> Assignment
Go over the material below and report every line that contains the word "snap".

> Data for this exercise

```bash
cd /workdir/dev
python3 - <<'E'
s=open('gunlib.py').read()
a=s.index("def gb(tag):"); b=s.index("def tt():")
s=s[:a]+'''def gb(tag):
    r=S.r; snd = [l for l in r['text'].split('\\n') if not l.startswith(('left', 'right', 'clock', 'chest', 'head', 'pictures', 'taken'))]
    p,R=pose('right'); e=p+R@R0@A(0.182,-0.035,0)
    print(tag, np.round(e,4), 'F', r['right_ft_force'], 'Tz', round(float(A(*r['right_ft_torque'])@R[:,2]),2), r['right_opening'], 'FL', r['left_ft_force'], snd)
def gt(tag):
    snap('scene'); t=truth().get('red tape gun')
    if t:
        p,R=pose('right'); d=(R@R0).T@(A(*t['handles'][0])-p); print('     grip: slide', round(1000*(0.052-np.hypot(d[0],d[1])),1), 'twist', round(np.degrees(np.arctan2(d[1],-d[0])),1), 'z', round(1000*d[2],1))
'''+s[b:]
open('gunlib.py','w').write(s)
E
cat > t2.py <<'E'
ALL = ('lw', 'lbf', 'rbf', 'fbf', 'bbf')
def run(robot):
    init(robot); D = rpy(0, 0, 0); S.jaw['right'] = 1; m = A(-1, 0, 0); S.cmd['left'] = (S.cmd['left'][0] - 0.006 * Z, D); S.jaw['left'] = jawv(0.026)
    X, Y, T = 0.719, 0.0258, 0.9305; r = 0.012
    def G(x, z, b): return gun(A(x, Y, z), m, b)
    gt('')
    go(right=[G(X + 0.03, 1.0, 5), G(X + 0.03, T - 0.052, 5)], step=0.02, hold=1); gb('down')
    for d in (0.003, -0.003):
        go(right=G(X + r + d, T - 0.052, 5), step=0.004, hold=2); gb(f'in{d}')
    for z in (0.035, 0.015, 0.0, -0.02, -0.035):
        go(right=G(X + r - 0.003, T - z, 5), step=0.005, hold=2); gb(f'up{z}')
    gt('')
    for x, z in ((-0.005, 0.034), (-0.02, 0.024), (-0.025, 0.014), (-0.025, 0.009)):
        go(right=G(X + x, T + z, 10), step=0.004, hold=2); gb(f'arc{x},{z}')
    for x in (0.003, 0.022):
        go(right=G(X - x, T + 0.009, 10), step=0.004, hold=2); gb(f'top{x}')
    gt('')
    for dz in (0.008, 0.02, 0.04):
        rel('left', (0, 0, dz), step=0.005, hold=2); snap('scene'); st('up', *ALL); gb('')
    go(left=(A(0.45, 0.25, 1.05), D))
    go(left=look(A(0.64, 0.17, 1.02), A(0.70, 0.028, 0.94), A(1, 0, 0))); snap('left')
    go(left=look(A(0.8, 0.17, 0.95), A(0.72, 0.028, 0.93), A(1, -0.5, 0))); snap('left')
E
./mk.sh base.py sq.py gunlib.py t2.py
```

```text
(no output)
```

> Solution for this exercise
    snap('scene'); t=truth().get('red tape gun')
        rel('left', (0, 0, dz), step=0.005, hold=2); snap('scene'); st('up', *ALL); gb('')
    go(left=look(A(0.64, 0.17, 1.02), A(0.70, 0.028, 0.94), A(1, 0, 0))); snap('left')
    go(left=look(A(0.8, 0.17, 0.95), A(0.72, 0.028, 0.93), A(1, -0.5, 0))); snap('left')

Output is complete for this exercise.